VOLUME 12, NUMBER 20 • APRIL 20, 2001

MacKinnon Wins Gairdner International Award

Rockefeller alumnus Bertil Hille also is a recipient

Rockefeller University neurobiologist Roderick MacKinnon has been named a recipient of the 2001 Gairdner International Award. This award, bestowed for "outstanding contributions by medical scientists whose work will significantly improve the quality of life," is one of the most prestigious international awards in medical research.

Roderick MacKinnon shares the 2001 Gairdner International Award with Bertil Hille and Clay Armstrong. Harvard’s Marc Kirschner also received the award.

MacKinnon, head of Rockefeller’s Laboratory of Molecular Neurobiology and Biophysics and an investigator with the Howard Hughes Medical Institute, shares this award with Bertil Hille, a Rockefeller University alumnus who is a professor of physiology and biophysics at the University of Washington, and Clay M. Armstrong, a professor in the Department of Physiology at the University of Pennsylvania School of Medicine. In 1999, the same three researchers shared the Lasker Award for Basic Medical Research.

Marc Kirschner, head of the Department of Cell Biology at Harvard Medical School, also is a recipient of this year’s award. In addition, Henry Friesen, who received the Gairdner International Award in 1977, received the Gairdner Foundation 2001 Wightman Award for his work as chair of the Board of Genome Canada.

The Gairdner Foundation began awarding the Gairdner International Award in 1959. Of the past 251 International Award winners, 54 have gone on to win a Nobel Prize. Among the many Rockefeller scientists who have received the Gairdner Award are Arnold and Mabel Beckman Professor Robert Roeder, Vincent Astor Professor James E. Darnell Jr., John D. Rockefeller Jr.
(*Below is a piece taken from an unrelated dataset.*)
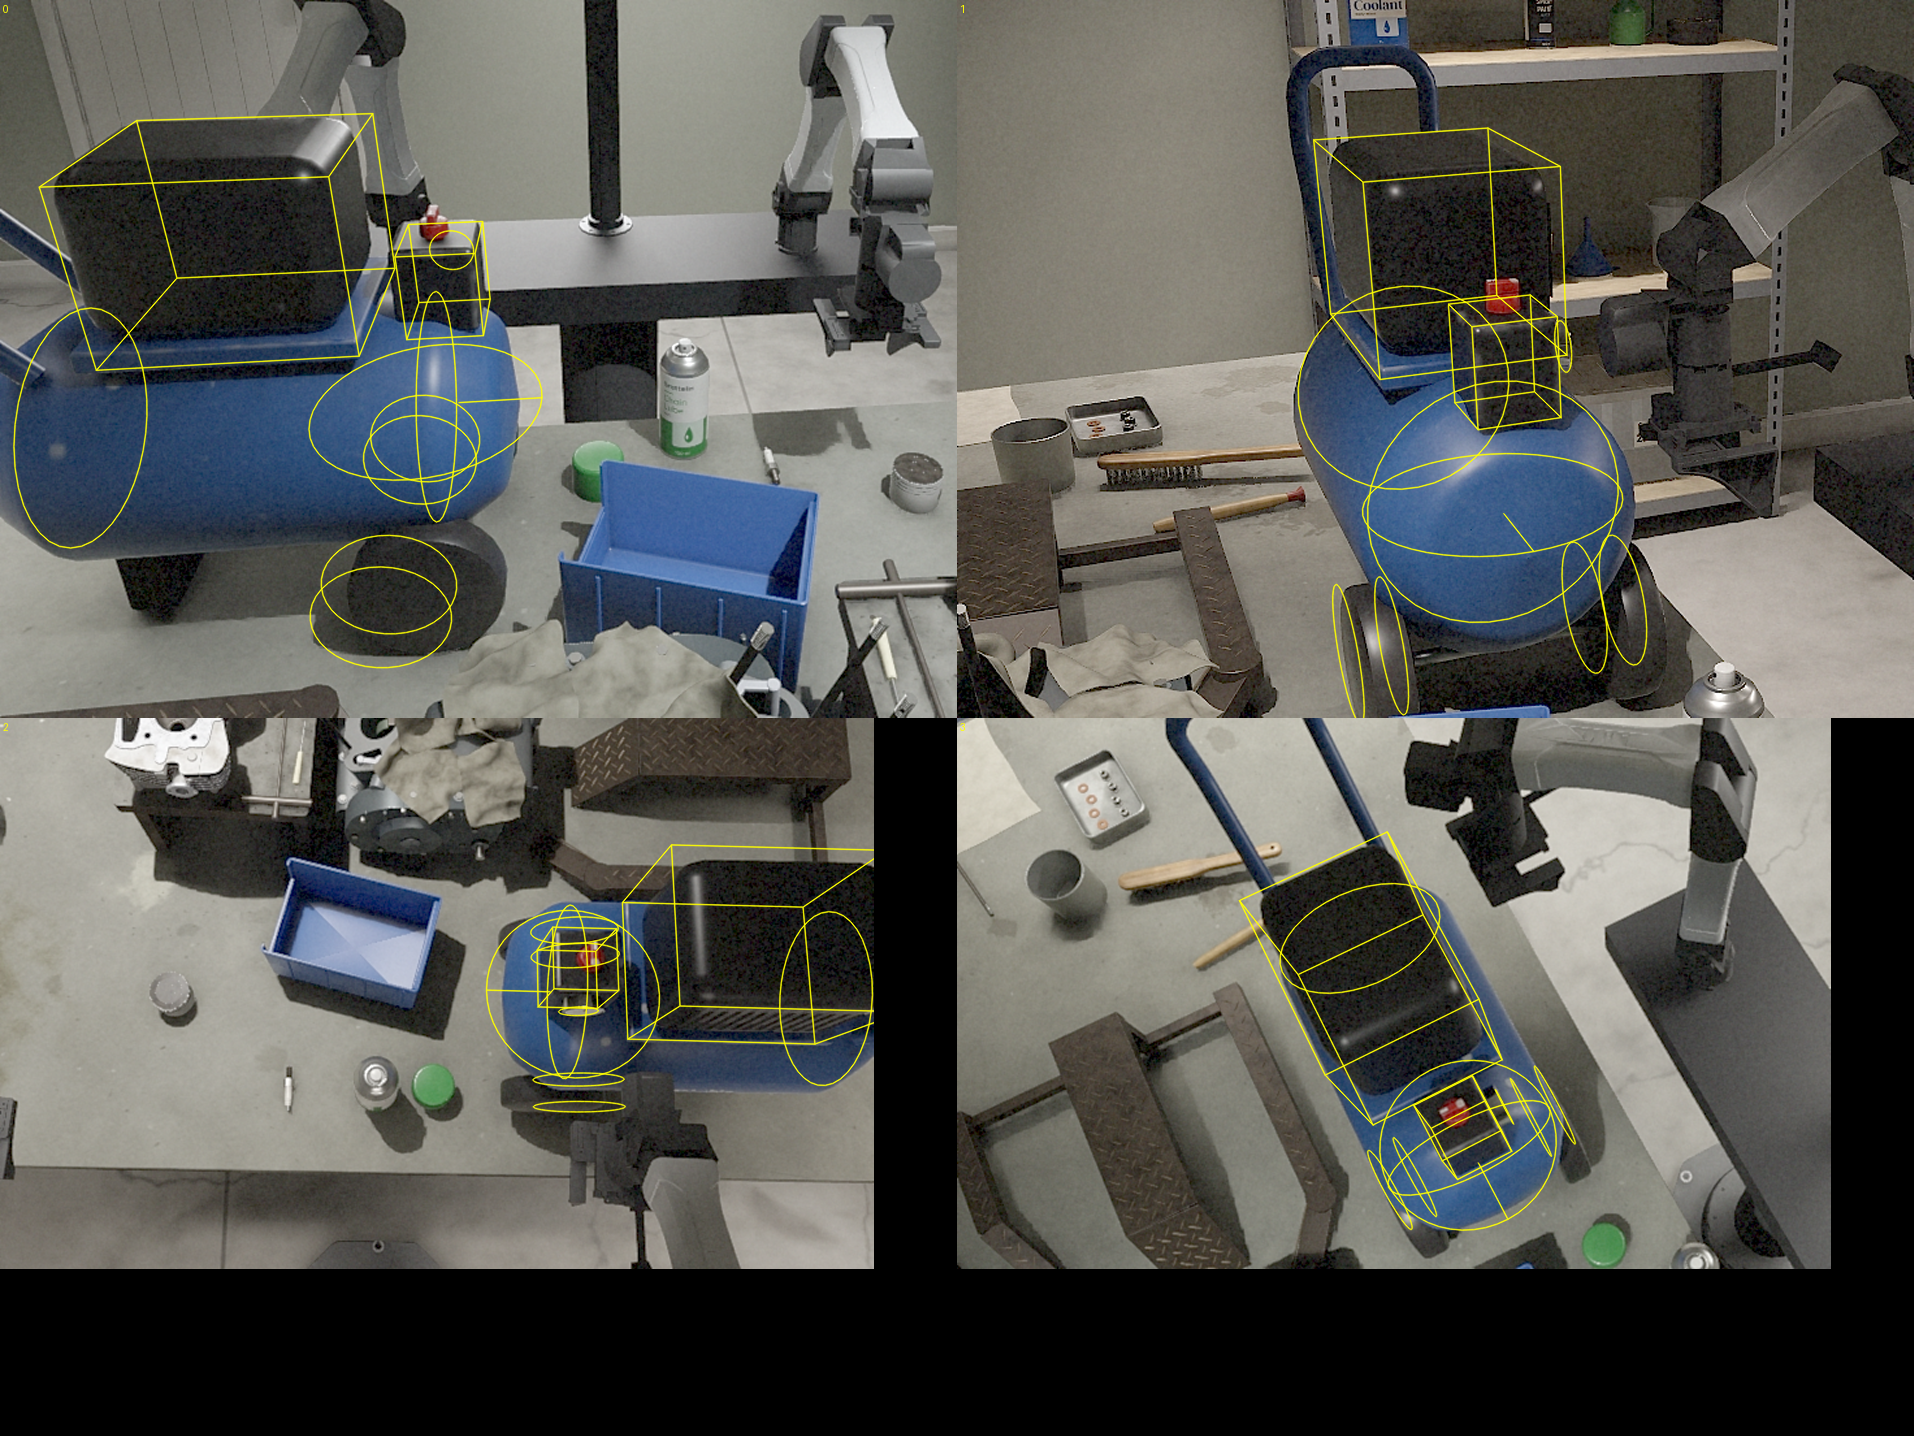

Professor Günter Blobel and Professor Emeritus Vincent Dole.

The science behind the prize

In 1998, MacKinnon’s laboratory solved the structure of the potassium ion channel. The three-dimensional image of the channel was featured on the cover of Science magazine, which labeled this breakthrough one of the 10 biggest science stories of the year.

The transfer of potassium ions across cell membranes has long been understood as an essential activity for many life-sustaining functions. The proper balance of these ions is essential for fundamental operations, such as the transmission of nerve impulses throughout the body and brain. But until MacKinnon captured an image of the channel, it was not well understood how the process actually worked.

Shaped like tiny doughnuts floating in oil, ion channels perform the dual functions of gateway and gatekeeper. The holes in the doughnut form the gateway through which the ions flow. However, these holes, or pores, are endowed with special properties that enable different channel proteins to be selective as to which ions they allow passage.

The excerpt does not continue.